Its always good to understand the mechanics of a process.
Regards, Peter
I resemble that remark
QuoteWhat a surprise that such an old thing could get us chatting again.
;)
before then, talking about home pc's, I won a Tandy trs80, a competition when the Bristol tandy business centre opened. When I got it, I thought they had put my name in the boot sequence. Later i found out as well as having a 64 character wide screen, it could be switched to larger characters, but only 32 characters per line. When it finished booting, it would display 'READY> but sometimes it was 'RAY'. Eventually I realised that in 32 char mode, it displayed odd characters only.
Daniel P. Stasinski
I managed to find his personal website/blog.

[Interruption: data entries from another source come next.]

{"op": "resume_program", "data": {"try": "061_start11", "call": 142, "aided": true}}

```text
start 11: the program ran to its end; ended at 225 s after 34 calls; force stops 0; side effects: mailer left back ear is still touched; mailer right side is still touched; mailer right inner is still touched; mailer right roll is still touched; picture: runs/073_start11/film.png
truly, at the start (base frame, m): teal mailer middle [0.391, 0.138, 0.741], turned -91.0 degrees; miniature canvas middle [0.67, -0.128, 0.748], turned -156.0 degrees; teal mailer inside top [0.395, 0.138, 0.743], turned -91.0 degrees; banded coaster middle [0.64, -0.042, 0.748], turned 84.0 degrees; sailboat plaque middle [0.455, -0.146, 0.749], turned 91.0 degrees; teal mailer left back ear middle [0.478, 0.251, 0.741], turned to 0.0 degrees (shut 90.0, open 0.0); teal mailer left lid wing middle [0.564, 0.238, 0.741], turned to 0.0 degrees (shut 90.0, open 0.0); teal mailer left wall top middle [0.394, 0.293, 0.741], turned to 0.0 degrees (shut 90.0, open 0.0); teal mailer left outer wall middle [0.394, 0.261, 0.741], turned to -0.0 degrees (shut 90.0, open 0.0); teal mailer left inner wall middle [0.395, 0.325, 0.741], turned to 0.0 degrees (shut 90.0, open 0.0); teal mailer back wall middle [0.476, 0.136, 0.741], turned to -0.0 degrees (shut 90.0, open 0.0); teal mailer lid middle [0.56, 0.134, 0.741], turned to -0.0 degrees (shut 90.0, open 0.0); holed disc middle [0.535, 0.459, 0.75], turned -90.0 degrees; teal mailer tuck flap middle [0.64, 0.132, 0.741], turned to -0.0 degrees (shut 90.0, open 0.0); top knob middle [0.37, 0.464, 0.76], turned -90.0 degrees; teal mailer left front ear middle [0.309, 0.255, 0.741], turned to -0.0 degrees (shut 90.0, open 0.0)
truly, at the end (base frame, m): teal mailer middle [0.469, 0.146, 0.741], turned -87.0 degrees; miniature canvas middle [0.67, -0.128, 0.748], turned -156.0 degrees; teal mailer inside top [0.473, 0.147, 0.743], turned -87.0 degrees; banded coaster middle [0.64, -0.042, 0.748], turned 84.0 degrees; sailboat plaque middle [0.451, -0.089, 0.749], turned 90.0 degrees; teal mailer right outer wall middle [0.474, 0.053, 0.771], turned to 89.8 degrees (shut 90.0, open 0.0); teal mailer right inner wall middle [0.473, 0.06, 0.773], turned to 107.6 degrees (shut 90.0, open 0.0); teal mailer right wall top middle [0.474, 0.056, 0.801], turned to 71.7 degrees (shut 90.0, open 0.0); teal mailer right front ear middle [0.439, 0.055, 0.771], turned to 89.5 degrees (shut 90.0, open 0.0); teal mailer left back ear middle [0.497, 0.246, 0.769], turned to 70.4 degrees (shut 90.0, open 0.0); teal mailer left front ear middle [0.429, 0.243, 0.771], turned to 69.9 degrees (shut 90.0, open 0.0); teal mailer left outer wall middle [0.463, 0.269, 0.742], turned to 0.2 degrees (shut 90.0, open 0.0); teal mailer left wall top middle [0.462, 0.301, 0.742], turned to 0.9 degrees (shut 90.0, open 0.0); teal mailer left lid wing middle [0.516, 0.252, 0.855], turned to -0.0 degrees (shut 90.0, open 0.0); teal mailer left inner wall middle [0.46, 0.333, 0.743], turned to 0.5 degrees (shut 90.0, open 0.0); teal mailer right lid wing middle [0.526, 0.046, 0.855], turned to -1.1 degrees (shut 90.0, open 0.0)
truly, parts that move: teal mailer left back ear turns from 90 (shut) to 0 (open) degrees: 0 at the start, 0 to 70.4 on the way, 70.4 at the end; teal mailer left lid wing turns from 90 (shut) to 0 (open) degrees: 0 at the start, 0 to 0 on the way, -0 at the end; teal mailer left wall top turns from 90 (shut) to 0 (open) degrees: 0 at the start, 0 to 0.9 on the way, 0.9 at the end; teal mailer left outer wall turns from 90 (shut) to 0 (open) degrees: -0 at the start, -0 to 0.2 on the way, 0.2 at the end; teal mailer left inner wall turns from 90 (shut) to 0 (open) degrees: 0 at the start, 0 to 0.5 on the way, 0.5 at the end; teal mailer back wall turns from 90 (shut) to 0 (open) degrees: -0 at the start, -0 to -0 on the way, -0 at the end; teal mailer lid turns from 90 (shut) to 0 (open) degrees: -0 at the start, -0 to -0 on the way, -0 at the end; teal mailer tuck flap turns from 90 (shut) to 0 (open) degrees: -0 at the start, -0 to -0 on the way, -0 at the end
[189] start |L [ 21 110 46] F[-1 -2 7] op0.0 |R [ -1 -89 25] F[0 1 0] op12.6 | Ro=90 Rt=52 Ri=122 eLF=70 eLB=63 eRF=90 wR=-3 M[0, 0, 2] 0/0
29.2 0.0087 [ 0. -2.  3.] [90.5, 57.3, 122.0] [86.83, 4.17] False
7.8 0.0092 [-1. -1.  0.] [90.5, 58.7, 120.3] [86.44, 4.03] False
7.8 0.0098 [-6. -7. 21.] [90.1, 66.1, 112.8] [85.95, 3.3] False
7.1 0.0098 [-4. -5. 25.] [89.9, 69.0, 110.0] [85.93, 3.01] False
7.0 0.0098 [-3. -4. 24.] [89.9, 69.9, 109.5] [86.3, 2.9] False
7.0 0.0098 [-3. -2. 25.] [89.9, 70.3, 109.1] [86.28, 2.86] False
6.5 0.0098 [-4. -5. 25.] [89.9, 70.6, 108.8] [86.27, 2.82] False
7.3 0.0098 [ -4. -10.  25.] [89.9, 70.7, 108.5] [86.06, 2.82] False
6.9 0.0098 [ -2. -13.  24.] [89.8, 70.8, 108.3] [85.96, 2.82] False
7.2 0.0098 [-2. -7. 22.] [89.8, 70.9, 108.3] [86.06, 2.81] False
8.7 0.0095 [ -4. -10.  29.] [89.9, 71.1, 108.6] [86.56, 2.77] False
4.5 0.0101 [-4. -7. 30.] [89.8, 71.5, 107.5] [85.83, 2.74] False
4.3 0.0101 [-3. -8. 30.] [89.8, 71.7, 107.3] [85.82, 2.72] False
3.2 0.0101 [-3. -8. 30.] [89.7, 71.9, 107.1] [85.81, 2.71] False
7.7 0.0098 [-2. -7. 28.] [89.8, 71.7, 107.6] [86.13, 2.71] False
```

He is but 6 years older than me.
Left a contact message.
Lets Hope.
Great.
I had a chat with him too!
He still has the original disks and will give it to me.
Lets see if i can learn something out of this.
Regards,
Peter
QuoteTandy trs80
I had to Google that. :-)
First computer i ever typed anything on was a Commodore 64.
It was in a store on display and i managed to do print "hallo".
Very much impressed with myself.
First PC i owned was a 486 Ibm. My386 Buddies were SO jealous!
My best game were Prince of Persia 2!!
Fun times.
-Peter
My first was a VIC-20. Less than 4K memory, cassette tape storage, poke and peek in place of an assembler. Great memories!
Prior to that, our high school had Apple II machines. Have been a BASIC slacker ever since.
Just for interest. Daniel Stasinski gave me the original "visual designer" for quickbasic.
I have to run it in Dosbox.
It will take some time to work through its libraries but the DRAG BOX function looks Exactly like VB DOS. Draws a frame, then move that and re-draws it at a new position.
It is cool to see the fore-runner of things like a DRAG BAR, Controls, Windows and Buttons.
I believe this concludes this thread.
Thanks for the inputs. I now know more that i did a few weeks ago.